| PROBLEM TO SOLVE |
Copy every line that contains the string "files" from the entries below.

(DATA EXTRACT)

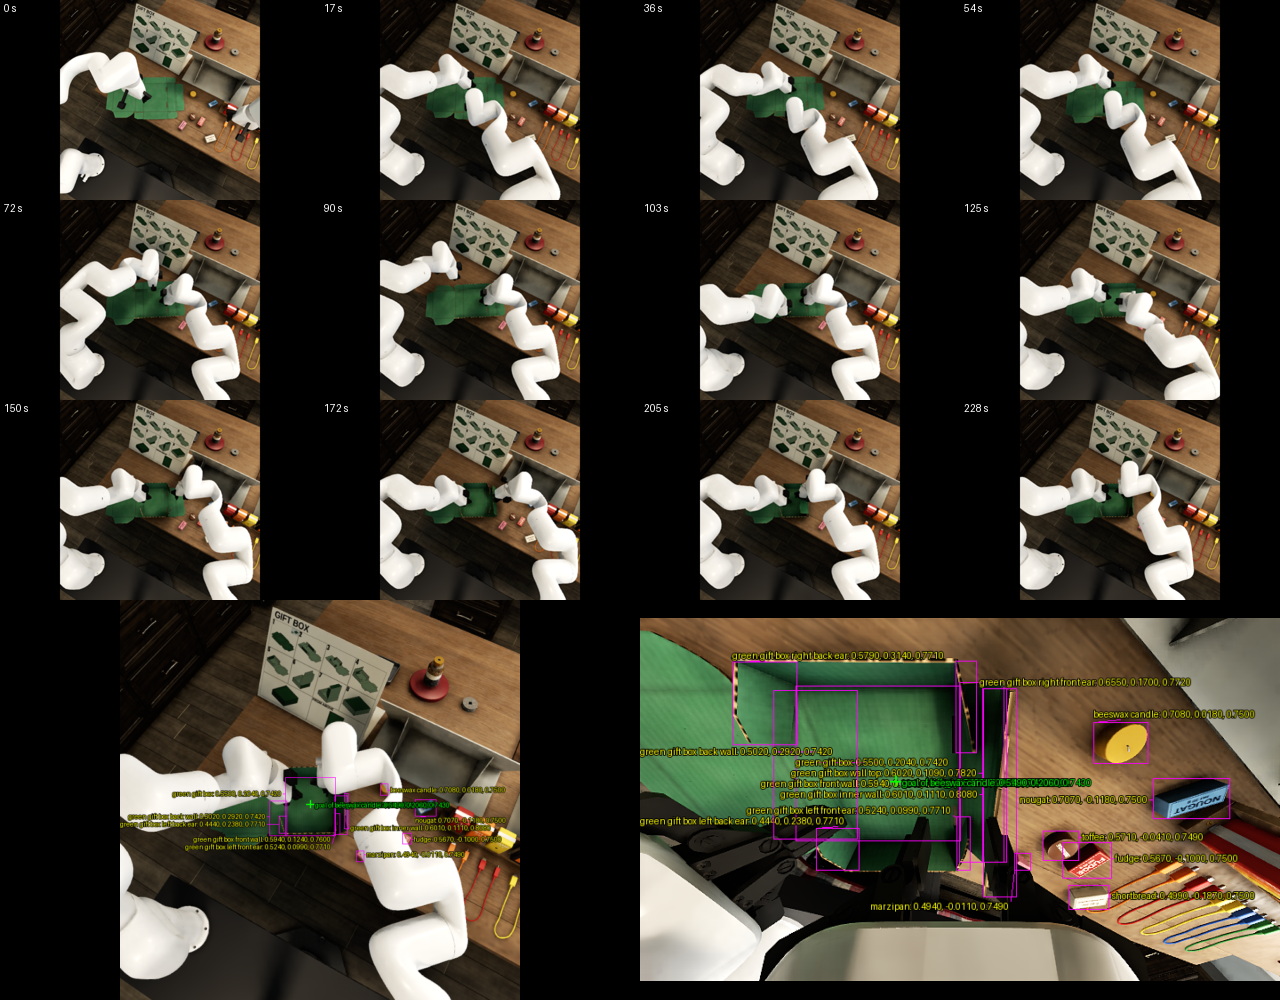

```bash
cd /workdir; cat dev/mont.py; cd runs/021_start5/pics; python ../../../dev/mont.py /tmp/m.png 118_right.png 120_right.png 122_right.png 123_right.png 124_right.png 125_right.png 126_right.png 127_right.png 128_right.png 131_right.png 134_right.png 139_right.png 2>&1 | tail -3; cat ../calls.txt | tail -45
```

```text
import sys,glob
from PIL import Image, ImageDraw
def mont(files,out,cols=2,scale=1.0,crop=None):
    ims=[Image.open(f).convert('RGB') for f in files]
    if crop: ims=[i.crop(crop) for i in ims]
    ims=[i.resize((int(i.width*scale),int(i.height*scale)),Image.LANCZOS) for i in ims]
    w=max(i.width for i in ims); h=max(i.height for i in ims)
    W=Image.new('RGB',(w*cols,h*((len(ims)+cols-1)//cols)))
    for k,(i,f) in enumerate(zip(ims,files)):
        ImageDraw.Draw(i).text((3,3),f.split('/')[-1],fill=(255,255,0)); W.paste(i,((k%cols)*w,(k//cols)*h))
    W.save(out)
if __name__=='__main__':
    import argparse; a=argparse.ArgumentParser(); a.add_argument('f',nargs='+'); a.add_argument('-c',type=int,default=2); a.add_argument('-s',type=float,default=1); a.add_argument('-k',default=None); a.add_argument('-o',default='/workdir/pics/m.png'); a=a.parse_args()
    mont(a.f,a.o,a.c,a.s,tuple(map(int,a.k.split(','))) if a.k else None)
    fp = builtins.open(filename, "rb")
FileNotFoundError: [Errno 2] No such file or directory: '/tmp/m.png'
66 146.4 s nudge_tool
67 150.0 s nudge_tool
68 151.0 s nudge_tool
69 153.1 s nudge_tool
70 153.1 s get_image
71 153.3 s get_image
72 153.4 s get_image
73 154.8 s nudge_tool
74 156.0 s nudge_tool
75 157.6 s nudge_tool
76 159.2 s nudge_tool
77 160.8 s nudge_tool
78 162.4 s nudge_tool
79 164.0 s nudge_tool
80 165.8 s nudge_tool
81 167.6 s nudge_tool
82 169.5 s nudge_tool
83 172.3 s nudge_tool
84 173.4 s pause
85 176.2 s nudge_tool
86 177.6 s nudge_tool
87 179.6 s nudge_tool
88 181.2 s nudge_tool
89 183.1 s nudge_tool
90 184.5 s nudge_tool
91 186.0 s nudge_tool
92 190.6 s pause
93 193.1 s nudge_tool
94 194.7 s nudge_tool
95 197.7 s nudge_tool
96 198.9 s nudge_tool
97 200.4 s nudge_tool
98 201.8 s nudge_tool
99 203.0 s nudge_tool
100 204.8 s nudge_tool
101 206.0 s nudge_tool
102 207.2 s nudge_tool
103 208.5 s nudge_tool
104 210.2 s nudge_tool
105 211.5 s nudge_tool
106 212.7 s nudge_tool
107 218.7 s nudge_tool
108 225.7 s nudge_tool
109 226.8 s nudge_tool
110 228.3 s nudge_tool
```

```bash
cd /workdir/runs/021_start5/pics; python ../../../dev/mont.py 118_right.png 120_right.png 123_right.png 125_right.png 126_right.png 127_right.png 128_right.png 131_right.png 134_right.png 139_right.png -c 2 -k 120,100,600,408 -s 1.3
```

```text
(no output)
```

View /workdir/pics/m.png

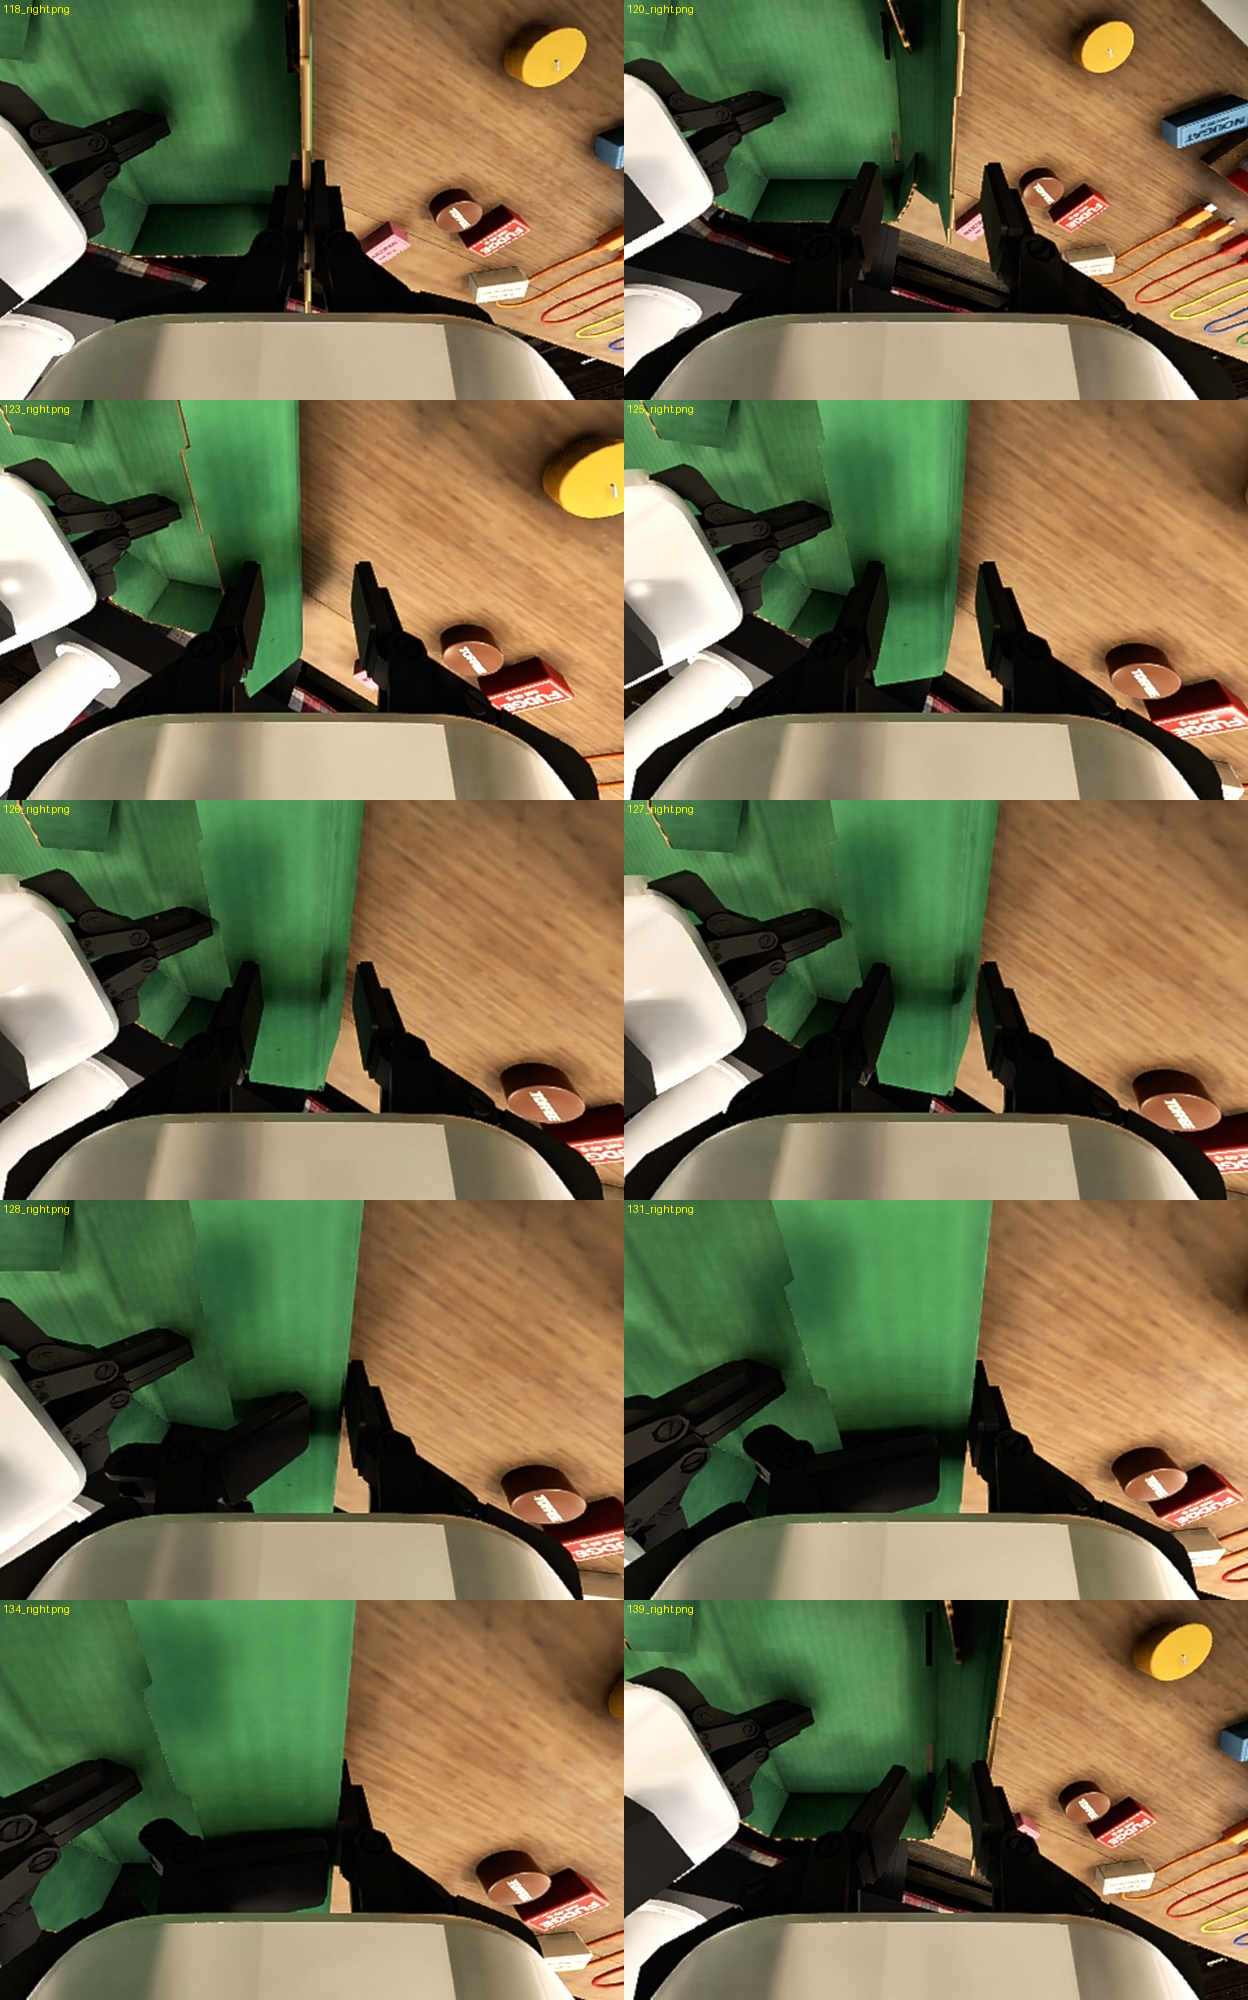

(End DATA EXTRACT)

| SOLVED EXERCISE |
def mont(files,out,cols=2,scale=1.0,crop=None):
    ims=[Image.open(f).convert('RGB') for f in files]
    for k,(i,f) in enumerate(zip(ims,files)):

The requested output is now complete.